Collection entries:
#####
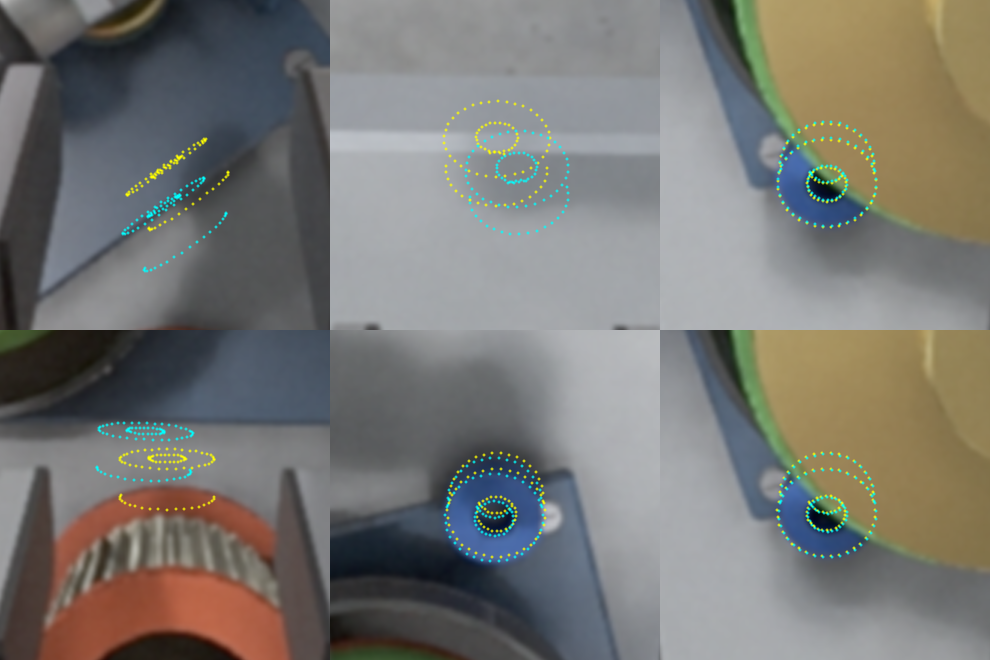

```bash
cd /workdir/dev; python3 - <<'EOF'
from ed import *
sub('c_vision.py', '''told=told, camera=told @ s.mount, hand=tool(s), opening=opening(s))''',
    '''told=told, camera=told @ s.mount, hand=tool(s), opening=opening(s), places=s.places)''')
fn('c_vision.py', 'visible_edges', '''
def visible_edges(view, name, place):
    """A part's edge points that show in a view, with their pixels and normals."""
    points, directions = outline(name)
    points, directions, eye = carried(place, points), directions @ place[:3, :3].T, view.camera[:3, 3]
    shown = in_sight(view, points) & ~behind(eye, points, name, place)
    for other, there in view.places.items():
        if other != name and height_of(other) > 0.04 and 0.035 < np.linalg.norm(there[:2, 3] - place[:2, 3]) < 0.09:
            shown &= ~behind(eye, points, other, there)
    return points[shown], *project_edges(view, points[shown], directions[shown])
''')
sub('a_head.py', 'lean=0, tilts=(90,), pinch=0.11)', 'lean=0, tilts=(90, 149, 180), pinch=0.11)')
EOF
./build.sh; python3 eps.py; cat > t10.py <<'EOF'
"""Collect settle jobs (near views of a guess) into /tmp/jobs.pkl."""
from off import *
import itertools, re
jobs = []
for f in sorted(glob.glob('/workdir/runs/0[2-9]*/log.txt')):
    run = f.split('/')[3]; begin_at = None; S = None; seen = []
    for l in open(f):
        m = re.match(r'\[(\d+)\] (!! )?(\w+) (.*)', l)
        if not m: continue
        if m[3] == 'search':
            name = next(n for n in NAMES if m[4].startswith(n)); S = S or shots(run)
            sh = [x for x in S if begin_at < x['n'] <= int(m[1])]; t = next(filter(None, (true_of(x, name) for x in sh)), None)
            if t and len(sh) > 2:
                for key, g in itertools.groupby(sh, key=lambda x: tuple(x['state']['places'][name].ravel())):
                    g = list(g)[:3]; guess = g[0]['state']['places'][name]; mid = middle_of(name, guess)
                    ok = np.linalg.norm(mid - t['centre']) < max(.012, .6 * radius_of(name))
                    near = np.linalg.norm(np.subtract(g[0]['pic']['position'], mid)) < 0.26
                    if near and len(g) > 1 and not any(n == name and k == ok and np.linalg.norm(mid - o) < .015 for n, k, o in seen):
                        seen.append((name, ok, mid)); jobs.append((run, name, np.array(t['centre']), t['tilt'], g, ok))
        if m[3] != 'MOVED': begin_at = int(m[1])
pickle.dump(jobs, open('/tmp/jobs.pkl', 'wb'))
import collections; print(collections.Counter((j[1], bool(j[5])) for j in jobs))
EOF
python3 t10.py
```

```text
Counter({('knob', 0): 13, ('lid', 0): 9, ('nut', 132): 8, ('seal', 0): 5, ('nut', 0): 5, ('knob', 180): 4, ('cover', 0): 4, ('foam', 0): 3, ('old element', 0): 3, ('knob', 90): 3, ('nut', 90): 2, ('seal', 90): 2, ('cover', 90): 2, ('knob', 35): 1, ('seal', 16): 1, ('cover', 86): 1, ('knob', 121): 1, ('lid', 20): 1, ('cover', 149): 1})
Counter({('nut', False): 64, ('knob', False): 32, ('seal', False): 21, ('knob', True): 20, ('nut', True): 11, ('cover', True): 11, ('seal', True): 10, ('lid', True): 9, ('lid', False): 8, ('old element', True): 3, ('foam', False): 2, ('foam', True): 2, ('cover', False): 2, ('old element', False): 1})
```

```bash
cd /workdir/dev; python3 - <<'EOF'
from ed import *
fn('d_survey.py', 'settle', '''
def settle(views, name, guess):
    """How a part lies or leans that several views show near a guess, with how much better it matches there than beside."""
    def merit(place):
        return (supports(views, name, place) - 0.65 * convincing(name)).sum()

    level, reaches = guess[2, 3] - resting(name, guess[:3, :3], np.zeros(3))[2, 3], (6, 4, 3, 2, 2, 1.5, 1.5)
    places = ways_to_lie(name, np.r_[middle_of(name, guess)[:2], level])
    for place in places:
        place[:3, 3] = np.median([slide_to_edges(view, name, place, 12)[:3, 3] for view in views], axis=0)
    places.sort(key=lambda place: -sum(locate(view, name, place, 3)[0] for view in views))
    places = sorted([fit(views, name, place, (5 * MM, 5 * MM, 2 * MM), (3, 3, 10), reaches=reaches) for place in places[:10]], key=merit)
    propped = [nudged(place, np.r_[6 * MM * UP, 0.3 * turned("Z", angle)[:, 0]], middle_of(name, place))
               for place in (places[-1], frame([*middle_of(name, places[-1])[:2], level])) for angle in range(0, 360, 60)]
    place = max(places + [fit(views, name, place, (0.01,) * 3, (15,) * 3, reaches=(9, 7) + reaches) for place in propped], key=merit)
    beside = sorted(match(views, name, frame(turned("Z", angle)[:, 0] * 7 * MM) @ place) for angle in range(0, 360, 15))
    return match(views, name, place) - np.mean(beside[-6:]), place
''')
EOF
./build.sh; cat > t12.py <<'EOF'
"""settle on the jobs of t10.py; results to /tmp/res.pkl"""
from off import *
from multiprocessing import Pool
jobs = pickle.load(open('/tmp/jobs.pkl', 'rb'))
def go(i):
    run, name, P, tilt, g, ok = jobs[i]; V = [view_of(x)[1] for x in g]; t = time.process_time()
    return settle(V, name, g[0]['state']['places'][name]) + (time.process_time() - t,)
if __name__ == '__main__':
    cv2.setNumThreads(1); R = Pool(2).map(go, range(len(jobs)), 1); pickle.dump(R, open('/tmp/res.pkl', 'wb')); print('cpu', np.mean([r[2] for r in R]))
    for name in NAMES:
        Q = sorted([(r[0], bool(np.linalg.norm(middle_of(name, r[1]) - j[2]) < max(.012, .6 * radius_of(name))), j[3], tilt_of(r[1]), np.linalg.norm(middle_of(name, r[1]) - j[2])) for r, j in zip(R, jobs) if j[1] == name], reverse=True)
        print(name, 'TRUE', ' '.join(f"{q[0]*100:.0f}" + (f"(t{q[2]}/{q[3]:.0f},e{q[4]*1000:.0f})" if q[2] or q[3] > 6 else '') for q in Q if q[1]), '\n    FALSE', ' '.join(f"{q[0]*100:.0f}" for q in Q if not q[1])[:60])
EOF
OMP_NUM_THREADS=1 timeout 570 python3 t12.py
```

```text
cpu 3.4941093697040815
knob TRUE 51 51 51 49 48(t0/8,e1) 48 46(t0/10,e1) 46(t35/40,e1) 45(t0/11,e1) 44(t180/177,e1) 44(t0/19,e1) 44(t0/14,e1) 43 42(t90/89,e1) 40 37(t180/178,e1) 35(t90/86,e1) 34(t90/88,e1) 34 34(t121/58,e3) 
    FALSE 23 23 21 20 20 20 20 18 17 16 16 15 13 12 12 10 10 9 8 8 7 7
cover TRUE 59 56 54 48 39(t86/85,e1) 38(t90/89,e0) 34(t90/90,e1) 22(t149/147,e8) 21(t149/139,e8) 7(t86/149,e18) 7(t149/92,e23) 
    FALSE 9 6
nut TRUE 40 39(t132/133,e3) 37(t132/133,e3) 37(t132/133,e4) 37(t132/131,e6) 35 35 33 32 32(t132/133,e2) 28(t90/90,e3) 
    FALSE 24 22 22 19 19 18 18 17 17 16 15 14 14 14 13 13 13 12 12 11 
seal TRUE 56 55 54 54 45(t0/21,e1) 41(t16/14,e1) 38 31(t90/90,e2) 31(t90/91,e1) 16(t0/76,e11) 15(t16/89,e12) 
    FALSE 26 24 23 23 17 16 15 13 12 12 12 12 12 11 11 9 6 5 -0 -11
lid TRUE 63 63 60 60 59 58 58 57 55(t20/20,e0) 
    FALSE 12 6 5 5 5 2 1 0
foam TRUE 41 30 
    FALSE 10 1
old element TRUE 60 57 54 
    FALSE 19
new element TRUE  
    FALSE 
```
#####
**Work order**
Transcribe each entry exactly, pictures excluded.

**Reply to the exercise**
```bash
cd /workdir/dev; python3 - <<'EOF'
from ed import *
sub('c_vision.py', '''told=told, camera=told @ s.mount, hand=tool(s), opening=opening(s))''',
    '''told=told, camera=told @ s.mount, hand=tool(s), opening=opening(s), places=s.places)''')
fn('c_vision.py', 'visible_edges', '''
def visible_edges(view, name, place):
    """A part's edge points that show in a view, with their pixels and normals."""
    points, directions = outline(name)
    points, directions, eye = carried(place, points), directions @ place[:3, :3].T, view.camera[:3, 3]
    shown = in_sight(view, points) & ~behind(eye, points, name, place)
    for other, there in view.places.items():
        if other != name and height_of(other) > 0.04 and 0.035 < np.linalg.norm(there[:2, 3] - place[:2, 3]) < 0.09:
            shown &= ~behind(eye, points, other, there)
    return points[shown], *project_edges(view, points[shown], directions[shown])
''')
sub('a_head.py', 'lean=0, tilts=(90,), pinch=0.11)', 'lean=0, tilts=(90, 149, 180), pinch=0.11)')
EOF
./build.sh; python3 eps.py; cat > t10.py <<'EOF'
"""Collect settle jobs (near views of a guess) into /tmp/jobs.pkl."""
from off import *
import itertools, re
jobs = []
for f in sorted(glob.glob('/workdir/runs/0[2-9]*/log.txt')):
    run = f.split('/')[3]; begin_at = None; S = None; seen = []
    for l in open(f):
        m = re.match(r'\[(\d+)\] (!! )?(\w+) (.*)', l)
        if not m: continue
        if m[3] == 'search':
            name = next(n for n in NAMES if m[4].startswith(n)); S = S or shots(run)
            sh = [x for x in S if begin_at < x['n'] <= int(m[1])]; t = next(filter(None, (true_of(x, name) for x in sh)), None)
            if t and len(sh) > 2:
                for key, g in itertools.groupby(sh, key=lambda x: tuple(x['state']['places'][name].ravel())):
                    g = list(g)[:3]; guess = g[0]['state']['places'][name]; mid = middle_of(name, guess)
                    ok = np.linalg.norm(mid - t['centre']) < max(.012, .6 * radius_of(name))
                    near = np.linalg.norm(np.subtract(g[0]['pic']['position'], mid)) < 0.26
                    if near and len(g) > 1 and not any(n == name and k == ok and np.linalg.norm(mid - o) < .015 for n, k, o in seen):
                        seen.append((name, ok, mid)); jobs.append((run, name, np.array(t['centre']), t['tilt'], g, ok))
        if m[3] != 'MOVED': begin_at = int(m[1])
pickle.dump(jobs, open('/tmp/jobs.pkl', 'wb'))
import collections; print(collections.Counter((j[1], bool(j[5])) for j in jobs))
EOF
python3 t10.py
```

```text
Counter({('knob', 0): 13, ('lid', 0): 9, ('nut', 132): 8, ('seal', 0): 5, ('nut', 0): 5, ('knob', 180): 4, ('cover', 0): 4, ('foam', 0): 3, ('old element', 0): 3, ('knob', 90): 3, ('nut', 90): 2, ('seal', 90): 2, ('cover', 90): 2, ('knob', 35): 1, ('seal', 16): 1, ('cover', 86): 1, ('knob', 121): 1, ('lid', 20): 1, ('cover', 149): 1})
Counter({('nut', False): 64, ('knob', False): 32, ('seal', False): 21, ('knob', True): 20, ('nut', True): 11, ('cover', True): 11, ('seal', True): 10, ('lid', True): 9, ('lid', False): 8, ('old element', True): 3, ('foam', False): 2, ('foam', True): 2, ('cover', False): 2, ('old element', False): 1})
```

```bash
cd /workdir/dev; python3 - <<'EOF'
from ed import *
fn('d_survey.py', 'settle', '''
def settle(views, name, guess):
    """How a part lies or leans that several views show near a guess, with how much better it matches there than beside."""
    def merit(place):
        return (supports(views, name, place) - 0.65 * convincing(name)).sum()

    level, reaches = guess[2, 3] - resting(name, guess[:3, :3], np.zeros(3))[2, 3], (6, 4, 3, 2, 2, 1.5, 1.5)
    places = ways_to_lie(name, np.r_[middle_of(name, guess)[:2], level])
    for place in places:
        place[:3, 3] = np.median([slide_to_edges(view, name, place, 12)[:3, 3] for view in views], axis=0)
    places.sort(key=lambda place: -sum(locate(view, name, place, 3)[0] for view in views))
    places = sorted([fit(views, name, place, (5 * MM, 5 * MM, 2 * MM), (3, 3, 10), reaches=reaches) for place in places[:10]], key=merit)
    propped = [nudged(place, np.r_[6 * MM * UP, 0.3 * turned("Z", angle)[:, 0]], middle_of(name, place))
               for place in (places[-1], frame([*middle_of(name, places[-1])[:2], level])) for angle in range(0, 360, 60)]
    place = max(places + [fit(views, name, place, (0.01,) * 3, (15,) * 3, reaches=(9, 7) + reaches) for place in propped], key=merit)
    beside = sorted(match(views, name, frame(turned("Z", angle)[:, 0] * 7 * MM) @ place) for angle in range(0, 360, 15))
    return match(views, name, place) - np.mean(beside[-6:]), place
''')
EOF
./build.sh; cat > t12.py <<'EOF'
"""settle on the jobs of t10.py; results to /tmp/res.pkl"""
from off import *
from multiprocessing import Pool
jobs = pickle.load(open('/tmp/jobs.pkl', 'rb'))
def go(i):
    run, name, P, tilt, g, ok = jobs[i]; V = [view_of(x)[1] for x in g]; t = time.process_time()
    return settle(V, name, g[0]['state']['places'][name]) + (time.process_time() - t,)
if __name__ == '__main__':
    cv2.setNumThreads(1); R = Pool(2).map(go, range(len(jobs)), 1); pickle.dump(R, open('/tmp/res.pkl', 'wb')); print('cpu', np.mean([r[2] for r in R]))
    for name in NAMES:
        Q = sorted([(r[0], bool(np.linalg.norm(middle_of(name, r[1]) - j[2]) < max(.012, .6 * radius_of(name))), j[3], tilt_of(r[1]), np.linalg.norm(middle_of(name, r[1]) - j[2])) for r, j in zip(R, jobs) if j[1] == name], reverse=True)
        print(name, 'TRUE', ' '.join(f"{q[0]*100:.0f}" + (f"(t{q[2]}/{q[3]:.0f},e{q[4]*1000:.0f})" if q[2] or q[3] > 6 else '') for q in Q if q[1]), '\n    FALSE', ' '.join(f"{q[0]*100:.0f}" for q in Q if not q[1])[:60])
EOF
OMP_NUM_THREADS=1 timeout 570 python3 t12.py
```

```text
cpu 3.4941093697040815
knob TRUE 51 51 51 49 48(t0/8,e1) 48 46(t0/10,e1) 46(t35/40,e1) 45(t0/11,e1) 44(t180/177,e1) 44(t0/19,e1) 44(t0/14,e1) 43 42(t90/89,e1) 40 37(t180/178,e1) 35(t90/86,e1) 34(t90/88,e1) 34 34(t121/58,e3) 
    FALSE 23 23 21 20 20 20 20 18 17 16 16 15 13 12 12 10 10 9 8 8 7 7
cover TRUE 59 56 54 48 39(t86/85,e1) 38(t90/89,e0) 34(t90/90,e1) 22(t149/147,e8) 21(t149/139,e8) 7(t86/149,e18) 7(t149/92,e23) 
    FALSE 9 6
nut TRUE 40 39(t132/133,e3) 37(t132/133,e3) 37(t132/133,e4) 37(t132/131,e6) 35 35 33 32 32(t132/133,e2) 28(t90/90,e3) 
    FALSE 24 22 22 19 19 18 18 17 17 16 15 14 14 14 13 13 13 12 12 11 
seal TRUE 56 55 54 54 45(t0/21,e1) 41(t16/14,e1) 38 31(t90/90,e2) 31(t90/91,e1) 16(t0/76,e11) 15(t16/89,e12) 
    FALSE 26 24 23 23 17 16 15 13 12 12 12 12 12 11 11 9 6 5 -0 -11
lid TRUE 63 63 60 60 59 58 58 57 55(t20/20,e0) 
    FALSE 12 6 5 5 5 2 1 0
foam TRUE 41 30 
    FALSE 10 1
old element TRUE 60 57 54 
    FALSE 19
new element TRUE  
    FALSE 
```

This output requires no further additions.